最近、社内に導入されたある自動化ツールがどう使われているかについて、発表される場がありました。
そこでは、現在何件の処理を行っており、延べ何時間の節約になったか…という発表が行われましたが、ようはこれくらい役に立っています、という報告会でした。
そのツールはたしかに役に立つものでした。
同時に、その社内担当者からは導入前に聞いていたことがありました。
「このツールは人が手を使っている作業を自動化させるので、それが非効率だったら、そのままで自動化されてしまいます」
おそらく、担当者がツールのメーカーか納入元から聞きおよんだ、導入に際しての大原則だったのでしょう。
ただし、その話が出たのは、そのときの一回だけでした。
効率化の対象自体について、現時点で改善すべきところが本当にないのか、妥当なのか、それが検証されることはなく、わたくしを含めたスタッフ全員がスタートと同時に導入作業にかたっぱしから従事していたのが事実だったのです。
おそらく、わたくしたちというのは掃除の時間にホウキを持たされた中学生のようなもので、「いわれたことをやる」というのがタスクの全部なのでしょう。
そもそも掃除とはなにか、なんのために行うのか、なにをもって良しとし、悪しきとするのか、という抽象度の高い考察や判断は、組織や集団であれば前もって上位が決めるはずで、それは当然のことです。
問題は、上位でもそういった抽象的考察を行う発想を持っておらず、また、どこかで議論をしても集団の考えを固める習慣を持っていないことです。
そして、ここから私見ですが、一言でいってこれは文化によるものではないかな、とも思うのです。
わたくしの属しているのは製造業ですが、モノつくりに関しては課題やトラブルが途絶えたことがかつてなく、そこではかなりの時間を投入して議論が繰り返されているのを見ています。
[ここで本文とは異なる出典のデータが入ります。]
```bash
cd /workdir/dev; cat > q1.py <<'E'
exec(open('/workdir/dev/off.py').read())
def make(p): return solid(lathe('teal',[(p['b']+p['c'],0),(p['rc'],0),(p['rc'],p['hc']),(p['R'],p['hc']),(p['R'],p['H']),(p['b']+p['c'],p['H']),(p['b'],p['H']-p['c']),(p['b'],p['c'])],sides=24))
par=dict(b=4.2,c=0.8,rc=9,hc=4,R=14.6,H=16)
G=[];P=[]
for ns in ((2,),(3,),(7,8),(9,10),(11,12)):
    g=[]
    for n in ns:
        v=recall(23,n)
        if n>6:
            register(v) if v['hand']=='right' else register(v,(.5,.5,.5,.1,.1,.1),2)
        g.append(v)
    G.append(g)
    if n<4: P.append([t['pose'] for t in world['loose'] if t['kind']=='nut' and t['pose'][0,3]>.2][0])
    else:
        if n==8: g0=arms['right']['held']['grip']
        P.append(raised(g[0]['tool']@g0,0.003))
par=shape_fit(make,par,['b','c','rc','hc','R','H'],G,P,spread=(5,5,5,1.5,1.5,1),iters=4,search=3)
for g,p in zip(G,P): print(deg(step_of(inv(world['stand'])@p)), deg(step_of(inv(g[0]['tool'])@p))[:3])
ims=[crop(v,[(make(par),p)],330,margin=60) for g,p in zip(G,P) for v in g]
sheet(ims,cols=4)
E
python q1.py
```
レベルはわかりませんが、新しい価値に到達するためのトライアンドエラーが活発に行われているのはたしかです。
一方で、それ以外の、会社が「本業」と見なしていない付帯業務についての知的投資は悲しいほどプアであるのが否定できません。
中小企業では会社の意志と同一といえる社長自身、能動的な関心は「製造」に集中しています。
製造についての自負が会社のアイデンティティならば、それ以外の至らなさもまた、会社の本質の一部なのです。